SOLOPOS.COM - Ilustrasi uang rupiah. (Freepik)

Solopos.com, JAKARTA — Gubernur Bank Indonesia (BI) Perry Warjiyo mengatakan tren nilai tukar rupiah terhadap dolar AS akan menguat, didukung faktor fundamental ekonomi Indonesia.

“Rupiah secara fundamental itu trennya, jangan ditanya hari per hari lho, ini trennya akan menguat.
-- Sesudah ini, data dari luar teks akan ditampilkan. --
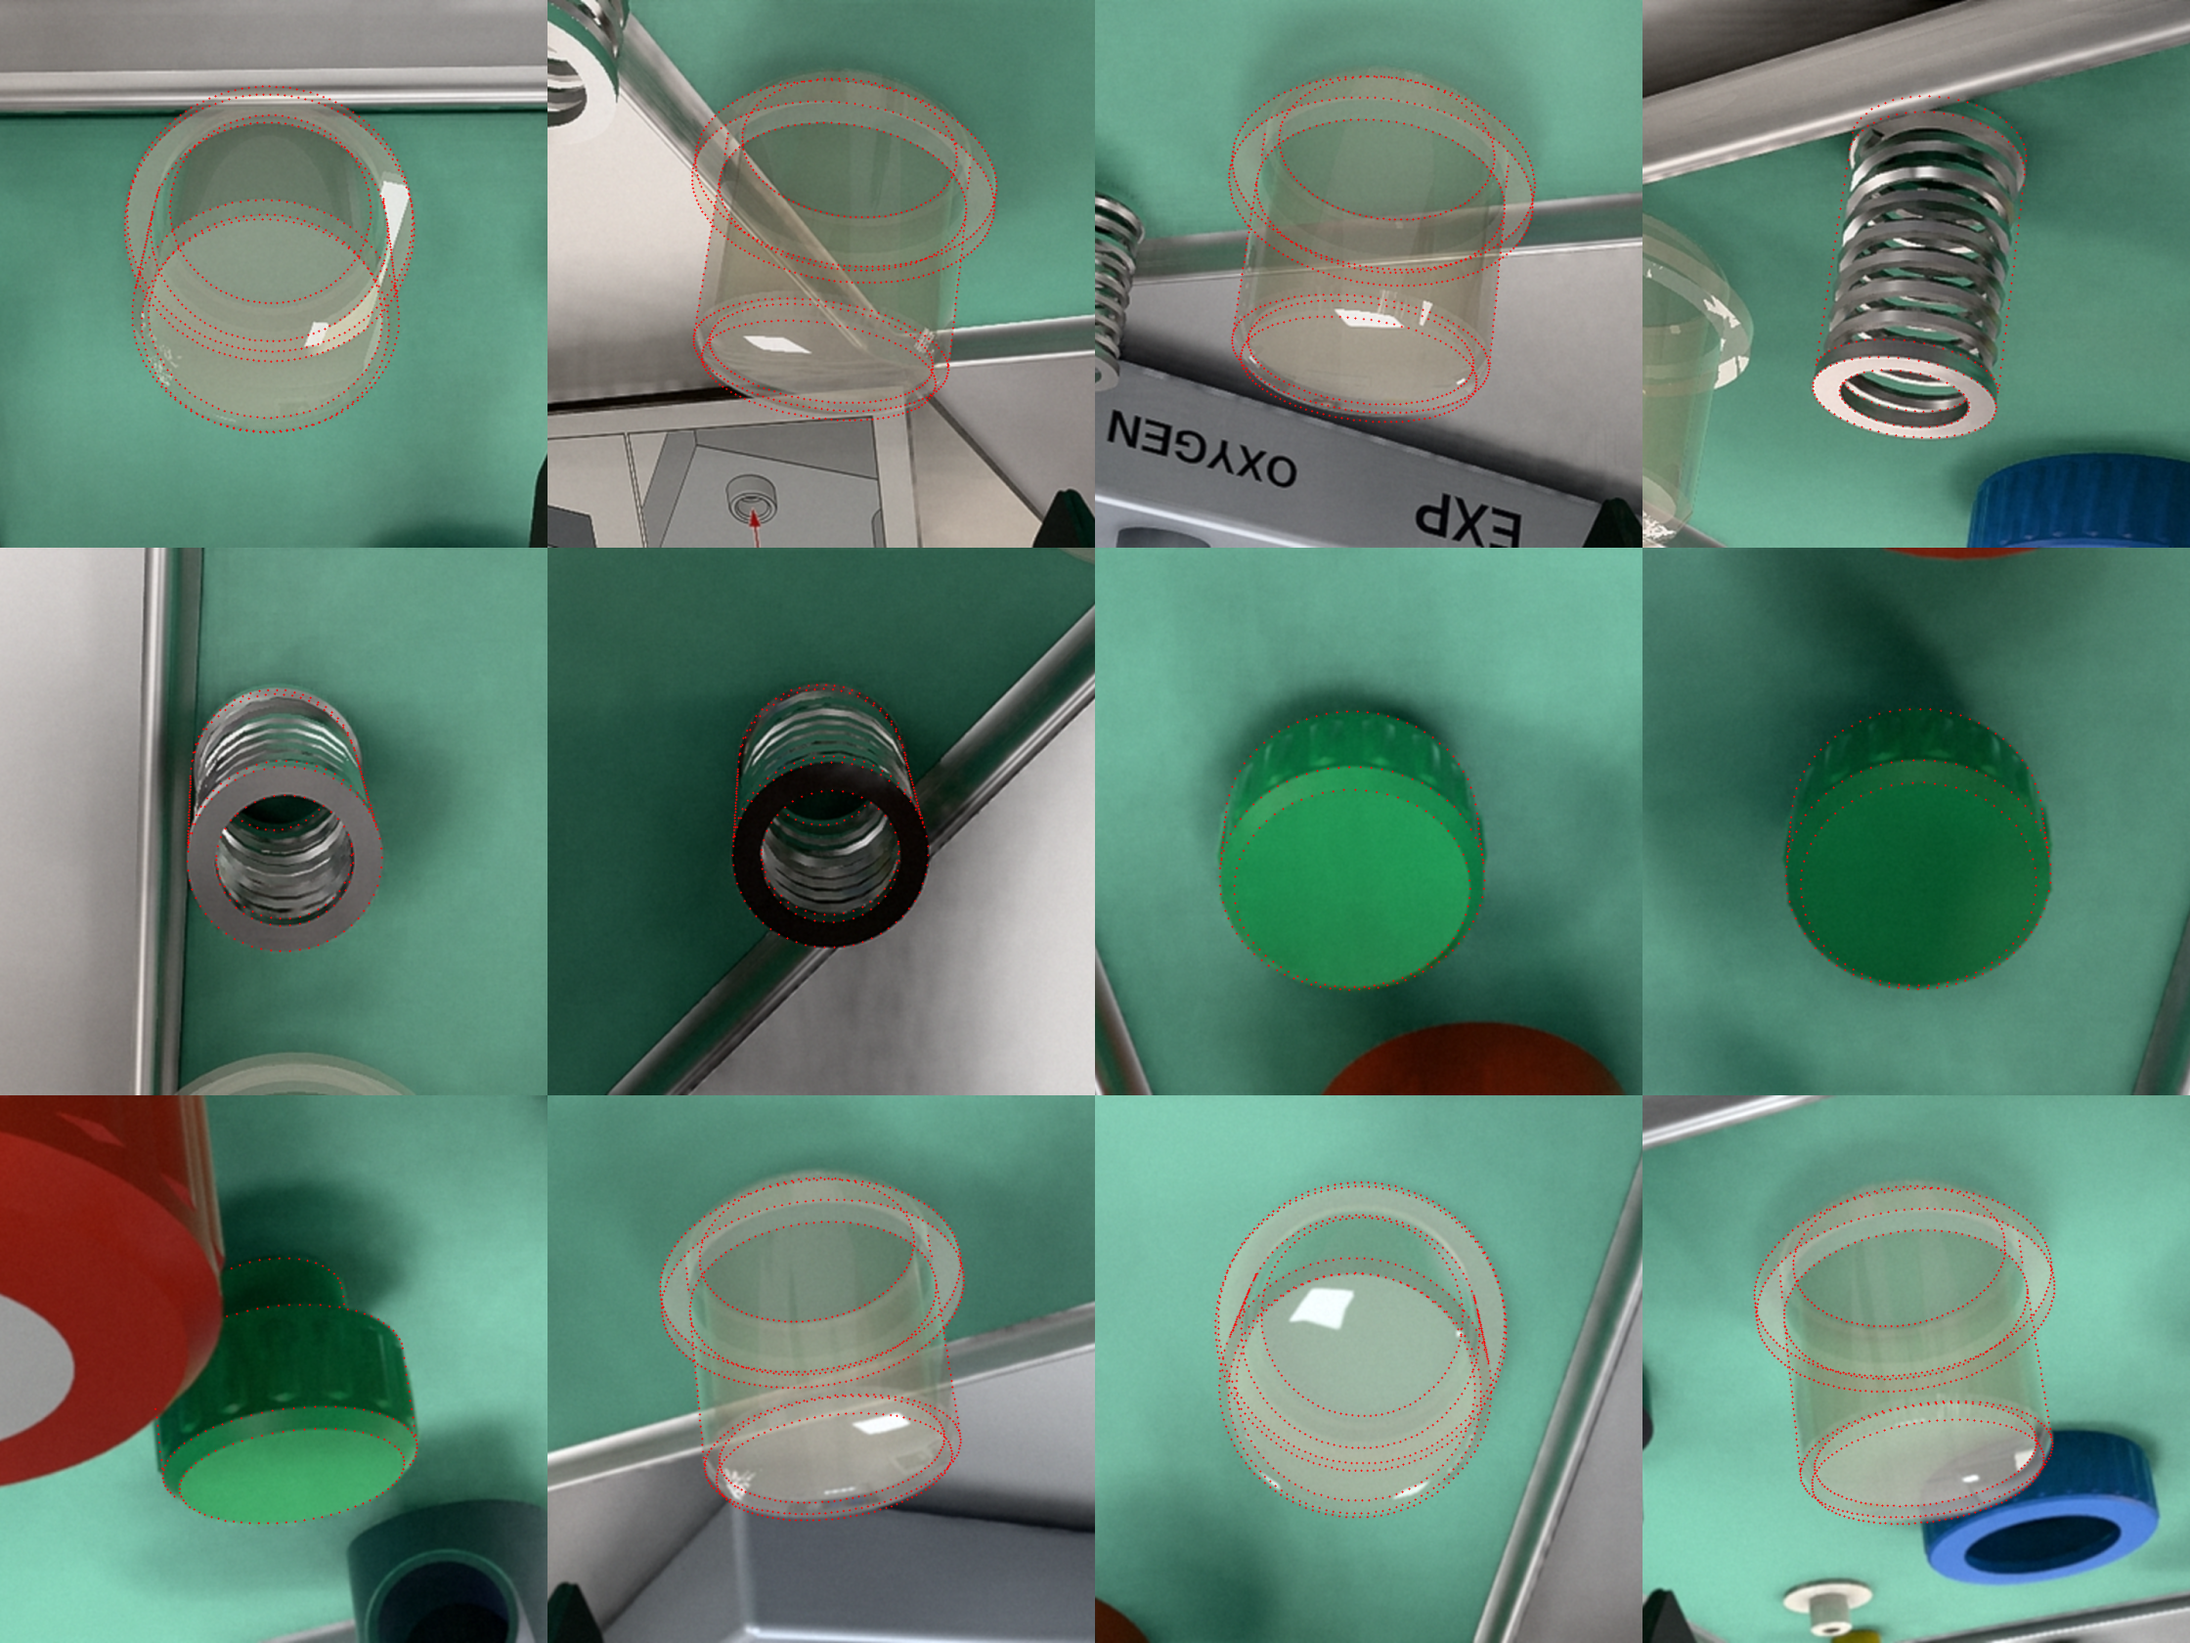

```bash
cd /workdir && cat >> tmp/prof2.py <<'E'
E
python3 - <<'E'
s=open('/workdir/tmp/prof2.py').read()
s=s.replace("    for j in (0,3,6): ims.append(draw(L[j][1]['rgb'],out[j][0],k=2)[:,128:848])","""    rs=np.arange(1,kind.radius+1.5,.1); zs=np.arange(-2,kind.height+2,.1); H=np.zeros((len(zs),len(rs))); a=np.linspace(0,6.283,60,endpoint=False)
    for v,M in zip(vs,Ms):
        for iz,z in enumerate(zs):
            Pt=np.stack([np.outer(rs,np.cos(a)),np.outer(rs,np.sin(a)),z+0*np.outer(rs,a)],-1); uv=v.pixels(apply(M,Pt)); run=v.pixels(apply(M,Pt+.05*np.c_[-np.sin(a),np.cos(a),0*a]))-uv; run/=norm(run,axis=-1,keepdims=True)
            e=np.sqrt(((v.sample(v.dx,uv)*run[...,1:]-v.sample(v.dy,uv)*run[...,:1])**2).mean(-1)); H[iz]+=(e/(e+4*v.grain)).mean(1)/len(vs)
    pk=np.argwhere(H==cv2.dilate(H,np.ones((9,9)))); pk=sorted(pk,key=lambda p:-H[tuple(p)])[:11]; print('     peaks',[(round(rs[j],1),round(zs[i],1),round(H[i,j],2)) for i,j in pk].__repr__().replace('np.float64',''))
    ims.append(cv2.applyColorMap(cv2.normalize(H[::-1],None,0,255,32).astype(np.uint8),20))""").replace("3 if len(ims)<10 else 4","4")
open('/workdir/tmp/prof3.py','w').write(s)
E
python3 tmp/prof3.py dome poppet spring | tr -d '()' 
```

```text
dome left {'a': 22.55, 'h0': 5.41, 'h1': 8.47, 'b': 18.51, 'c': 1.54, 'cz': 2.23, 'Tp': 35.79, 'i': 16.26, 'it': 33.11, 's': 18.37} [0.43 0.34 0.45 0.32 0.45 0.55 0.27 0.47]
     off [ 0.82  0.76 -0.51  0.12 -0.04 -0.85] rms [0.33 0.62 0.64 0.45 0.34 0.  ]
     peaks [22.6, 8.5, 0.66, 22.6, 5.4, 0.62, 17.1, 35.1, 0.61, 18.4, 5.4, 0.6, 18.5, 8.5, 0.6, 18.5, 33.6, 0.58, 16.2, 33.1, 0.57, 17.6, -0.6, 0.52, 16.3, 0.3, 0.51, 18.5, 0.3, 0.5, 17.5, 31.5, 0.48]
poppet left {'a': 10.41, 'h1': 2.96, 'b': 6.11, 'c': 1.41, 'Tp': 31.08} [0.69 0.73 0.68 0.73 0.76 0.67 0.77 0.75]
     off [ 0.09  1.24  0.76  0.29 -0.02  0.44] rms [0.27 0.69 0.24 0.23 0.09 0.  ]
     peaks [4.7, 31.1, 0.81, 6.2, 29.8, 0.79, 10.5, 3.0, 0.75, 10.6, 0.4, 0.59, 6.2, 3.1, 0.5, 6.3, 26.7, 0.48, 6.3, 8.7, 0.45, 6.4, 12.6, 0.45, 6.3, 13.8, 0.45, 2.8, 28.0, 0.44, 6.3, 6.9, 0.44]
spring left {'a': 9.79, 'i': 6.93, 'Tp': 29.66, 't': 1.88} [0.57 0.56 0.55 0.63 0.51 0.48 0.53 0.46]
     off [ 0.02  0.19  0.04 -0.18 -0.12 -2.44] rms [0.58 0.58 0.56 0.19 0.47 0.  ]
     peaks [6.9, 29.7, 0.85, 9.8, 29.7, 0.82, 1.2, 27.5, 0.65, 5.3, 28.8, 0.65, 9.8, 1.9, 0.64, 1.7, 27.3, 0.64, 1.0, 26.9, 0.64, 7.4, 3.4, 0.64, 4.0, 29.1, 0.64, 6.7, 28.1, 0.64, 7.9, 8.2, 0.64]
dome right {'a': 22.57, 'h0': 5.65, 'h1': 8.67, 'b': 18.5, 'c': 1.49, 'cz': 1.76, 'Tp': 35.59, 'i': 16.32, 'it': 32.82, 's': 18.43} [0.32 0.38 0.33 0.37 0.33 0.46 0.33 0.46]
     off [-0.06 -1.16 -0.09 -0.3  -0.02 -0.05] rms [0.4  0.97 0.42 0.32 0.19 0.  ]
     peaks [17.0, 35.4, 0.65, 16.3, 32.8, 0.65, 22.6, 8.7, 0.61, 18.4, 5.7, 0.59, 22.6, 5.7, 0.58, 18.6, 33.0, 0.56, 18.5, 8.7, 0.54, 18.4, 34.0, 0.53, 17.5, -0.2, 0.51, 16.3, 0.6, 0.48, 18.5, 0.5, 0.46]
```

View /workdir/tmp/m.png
Inflasi kita rendah, growth bagus, kreditnya bagus,” kata Perry usai mengikuti rapat terbatas yang dipimpin Presiden Joko Widodo di Istana Kepresidenan, Jakarta, Kamis (20/6/2024) petang seperti dilansir Antaranews.

Promosi Tingkatkan Konektivitas Data Center, Telin dan SingTel Kembangkan SKKL

Faktor fundamental yang diperkirakan akan memengaruhi penguatan nilai tukar rupiah adalah inflasi rendah yakni 2,8 persen, pertumbuhan ekonomi yang tinggi dengan 5,1 persen, serta pertumbuhan kredit sebesar 12 persen.

Namun, Perry memperingatkan adanya faktor sentimen jangka pendek yang bisa menyebabkan rupiah melemah, di antaranya kondisi geopolitik global dan sikap bank sentral AS atau The Fed yang tidak terburu-buru memangkas suku bunga.

Di dalam negeri, Indonesia juga sedang menghadapi sentimen domestik dengan kenaikan permintaan pembiayaan dari korporasi untuk repatriasi deviden dan pembayaran utang.

“[Meskipun] fundamentalnya ke depan rupiah akan menguat, tetapi gerakan dari bulan ke bulan akan tergantung pada sentimen-sentimen ini,” ujar Perry.

Jika dibandingkan dengan mata uang negara lain, kata dia, pelemahan rupiah masih lebih baik. Sejak Desember 2023 hingga pertengahan Juni ini, rupiah melemah 5,92 persen terhadap dolar AS.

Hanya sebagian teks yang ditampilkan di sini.